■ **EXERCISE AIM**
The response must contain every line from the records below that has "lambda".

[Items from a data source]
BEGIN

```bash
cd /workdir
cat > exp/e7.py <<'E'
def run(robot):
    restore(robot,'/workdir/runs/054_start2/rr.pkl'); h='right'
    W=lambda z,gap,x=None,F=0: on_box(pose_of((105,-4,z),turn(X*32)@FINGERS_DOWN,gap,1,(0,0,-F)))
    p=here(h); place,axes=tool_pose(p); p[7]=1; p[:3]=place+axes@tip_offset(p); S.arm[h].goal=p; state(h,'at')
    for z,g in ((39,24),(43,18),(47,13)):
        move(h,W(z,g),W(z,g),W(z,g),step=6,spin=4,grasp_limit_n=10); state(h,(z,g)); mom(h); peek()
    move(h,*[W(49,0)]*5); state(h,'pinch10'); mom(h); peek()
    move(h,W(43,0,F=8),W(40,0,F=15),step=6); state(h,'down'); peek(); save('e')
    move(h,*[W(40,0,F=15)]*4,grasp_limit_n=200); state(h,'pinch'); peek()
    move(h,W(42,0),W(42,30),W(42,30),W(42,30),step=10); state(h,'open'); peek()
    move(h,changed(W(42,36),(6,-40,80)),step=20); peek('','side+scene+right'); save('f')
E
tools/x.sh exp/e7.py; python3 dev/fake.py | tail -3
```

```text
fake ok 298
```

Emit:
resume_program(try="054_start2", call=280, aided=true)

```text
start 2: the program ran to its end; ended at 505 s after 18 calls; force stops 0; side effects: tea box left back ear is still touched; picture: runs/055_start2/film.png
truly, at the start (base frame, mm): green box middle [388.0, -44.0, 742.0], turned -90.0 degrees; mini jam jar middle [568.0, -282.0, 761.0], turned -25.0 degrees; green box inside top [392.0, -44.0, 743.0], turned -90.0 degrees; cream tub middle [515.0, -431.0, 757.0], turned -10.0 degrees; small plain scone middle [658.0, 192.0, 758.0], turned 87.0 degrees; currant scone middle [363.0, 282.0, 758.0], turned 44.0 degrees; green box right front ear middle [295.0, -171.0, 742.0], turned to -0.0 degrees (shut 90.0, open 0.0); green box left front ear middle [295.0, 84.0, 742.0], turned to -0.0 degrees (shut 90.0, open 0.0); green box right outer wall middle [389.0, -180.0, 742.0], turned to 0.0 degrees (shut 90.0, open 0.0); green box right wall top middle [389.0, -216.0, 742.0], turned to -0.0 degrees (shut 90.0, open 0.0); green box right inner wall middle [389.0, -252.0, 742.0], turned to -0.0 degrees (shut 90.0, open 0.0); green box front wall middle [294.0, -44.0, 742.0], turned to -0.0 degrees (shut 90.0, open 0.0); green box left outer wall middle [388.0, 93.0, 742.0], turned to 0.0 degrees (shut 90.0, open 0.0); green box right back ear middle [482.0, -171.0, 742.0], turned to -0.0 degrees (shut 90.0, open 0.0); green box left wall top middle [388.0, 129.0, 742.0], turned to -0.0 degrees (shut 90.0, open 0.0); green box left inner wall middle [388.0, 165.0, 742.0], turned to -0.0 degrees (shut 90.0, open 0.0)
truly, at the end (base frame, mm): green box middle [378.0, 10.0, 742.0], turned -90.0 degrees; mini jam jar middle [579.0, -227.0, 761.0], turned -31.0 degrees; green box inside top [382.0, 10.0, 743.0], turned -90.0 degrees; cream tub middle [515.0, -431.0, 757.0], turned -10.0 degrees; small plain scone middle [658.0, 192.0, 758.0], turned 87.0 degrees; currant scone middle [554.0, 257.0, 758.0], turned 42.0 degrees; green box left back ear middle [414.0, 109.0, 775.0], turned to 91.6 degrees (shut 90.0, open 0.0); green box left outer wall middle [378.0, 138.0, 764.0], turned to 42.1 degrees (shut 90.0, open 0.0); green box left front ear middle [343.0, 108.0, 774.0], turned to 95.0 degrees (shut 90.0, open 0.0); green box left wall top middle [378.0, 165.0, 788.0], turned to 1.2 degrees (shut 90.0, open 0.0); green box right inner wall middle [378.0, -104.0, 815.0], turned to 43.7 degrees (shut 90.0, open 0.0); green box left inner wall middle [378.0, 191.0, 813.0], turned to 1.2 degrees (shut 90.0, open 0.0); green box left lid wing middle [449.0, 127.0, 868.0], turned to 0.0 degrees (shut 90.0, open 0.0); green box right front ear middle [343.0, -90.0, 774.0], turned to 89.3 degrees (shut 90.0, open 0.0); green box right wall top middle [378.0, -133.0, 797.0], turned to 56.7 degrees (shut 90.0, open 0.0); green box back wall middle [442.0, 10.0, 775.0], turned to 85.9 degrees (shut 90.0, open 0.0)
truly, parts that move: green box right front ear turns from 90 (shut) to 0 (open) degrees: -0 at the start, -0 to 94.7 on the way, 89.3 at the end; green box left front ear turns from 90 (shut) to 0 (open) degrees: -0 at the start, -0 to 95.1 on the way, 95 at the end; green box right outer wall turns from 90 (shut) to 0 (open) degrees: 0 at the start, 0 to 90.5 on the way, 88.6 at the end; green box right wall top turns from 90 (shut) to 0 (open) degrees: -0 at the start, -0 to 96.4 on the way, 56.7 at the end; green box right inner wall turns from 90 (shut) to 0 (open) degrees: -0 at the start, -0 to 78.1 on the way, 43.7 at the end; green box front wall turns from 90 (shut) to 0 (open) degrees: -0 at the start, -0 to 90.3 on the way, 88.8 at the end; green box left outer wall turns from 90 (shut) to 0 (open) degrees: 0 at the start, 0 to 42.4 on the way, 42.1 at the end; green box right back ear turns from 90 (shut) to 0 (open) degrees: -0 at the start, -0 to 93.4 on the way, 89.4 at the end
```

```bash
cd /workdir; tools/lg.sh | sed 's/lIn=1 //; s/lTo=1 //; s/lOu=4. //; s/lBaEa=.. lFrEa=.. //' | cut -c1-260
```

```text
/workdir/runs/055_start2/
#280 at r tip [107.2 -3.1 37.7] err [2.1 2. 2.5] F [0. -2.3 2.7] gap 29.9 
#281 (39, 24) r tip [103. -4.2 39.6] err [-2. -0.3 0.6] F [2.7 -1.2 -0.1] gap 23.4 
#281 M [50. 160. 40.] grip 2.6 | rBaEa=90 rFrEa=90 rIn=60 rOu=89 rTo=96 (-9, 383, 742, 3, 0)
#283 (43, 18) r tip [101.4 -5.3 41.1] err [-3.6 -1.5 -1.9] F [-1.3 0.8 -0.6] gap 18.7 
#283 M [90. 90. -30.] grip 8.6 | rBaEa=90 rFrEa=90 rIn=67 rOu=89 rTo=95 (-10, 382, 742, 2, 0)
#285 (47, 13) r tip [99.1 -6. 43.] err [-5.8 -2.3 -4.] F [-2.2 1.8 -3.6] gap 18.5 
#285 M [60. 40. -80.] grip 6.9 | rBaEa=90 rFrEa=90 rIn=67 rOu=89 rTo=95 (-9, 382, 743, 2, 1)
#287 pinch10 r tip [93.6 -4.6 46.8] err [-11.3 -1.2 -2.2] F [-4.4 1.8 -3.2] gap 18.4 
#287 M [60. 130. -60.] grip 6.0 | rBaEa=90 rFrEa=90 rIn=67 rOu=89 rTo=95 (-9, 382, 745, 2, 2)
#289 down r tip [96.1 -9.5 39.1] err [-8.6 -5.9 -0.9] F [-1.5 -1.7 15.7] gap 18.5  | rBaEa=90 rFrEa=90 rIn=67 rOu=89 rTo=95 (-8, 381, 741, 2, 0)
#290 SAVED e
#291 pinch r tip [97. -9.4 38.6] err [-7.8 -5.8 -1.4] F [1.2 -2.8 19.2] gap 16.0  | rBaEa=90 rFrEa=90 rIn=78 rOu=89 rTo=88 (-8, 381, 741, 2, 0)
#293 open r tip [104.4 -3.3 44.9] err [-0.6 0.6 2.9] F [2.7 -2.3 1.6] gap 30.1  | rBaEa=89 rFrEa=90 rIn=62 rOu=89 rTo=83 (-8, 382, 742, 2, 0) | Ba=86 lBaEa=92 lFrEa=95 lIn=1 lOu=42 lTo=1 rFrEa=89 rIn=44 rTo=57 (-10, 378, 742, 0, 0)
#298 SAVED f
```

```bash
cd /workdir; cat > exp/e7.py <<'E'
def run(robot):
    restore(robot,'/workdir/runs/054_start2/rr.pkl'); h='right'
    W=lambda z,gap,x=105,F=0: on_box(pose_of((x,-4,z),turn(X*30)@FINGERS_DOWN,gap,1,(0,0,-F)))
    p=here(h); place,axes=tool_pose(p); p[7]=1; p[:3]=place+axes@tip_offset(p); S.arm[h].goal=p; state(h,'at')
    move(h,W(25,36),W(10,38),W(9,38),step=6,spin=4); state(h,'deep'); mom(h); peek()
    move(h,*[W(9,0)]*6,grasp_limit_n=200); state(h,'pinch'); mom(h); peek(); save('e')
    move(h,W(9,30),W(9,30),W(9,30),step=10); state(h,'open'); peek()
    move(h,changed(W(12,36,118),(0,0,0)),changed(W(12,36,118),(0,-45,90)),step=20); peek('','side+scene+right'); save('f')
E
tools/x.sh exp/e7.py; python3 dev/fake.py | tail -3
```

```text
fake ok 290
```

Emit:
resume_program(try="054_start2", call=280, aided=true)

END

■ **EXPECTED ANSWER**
    W=lambda z,gap,x=None,F=0: on_box(pose_of((105,-4,z),turn(X*32)@FINGERS_DOWN,gap,1,(0,0,-F)))
    W=lambda z,gap,x=105,F=0: on_box(pose_of((x,-4,z),turn(X*30)@FINGERS_DOWN,gap,1,(0,0,-F)))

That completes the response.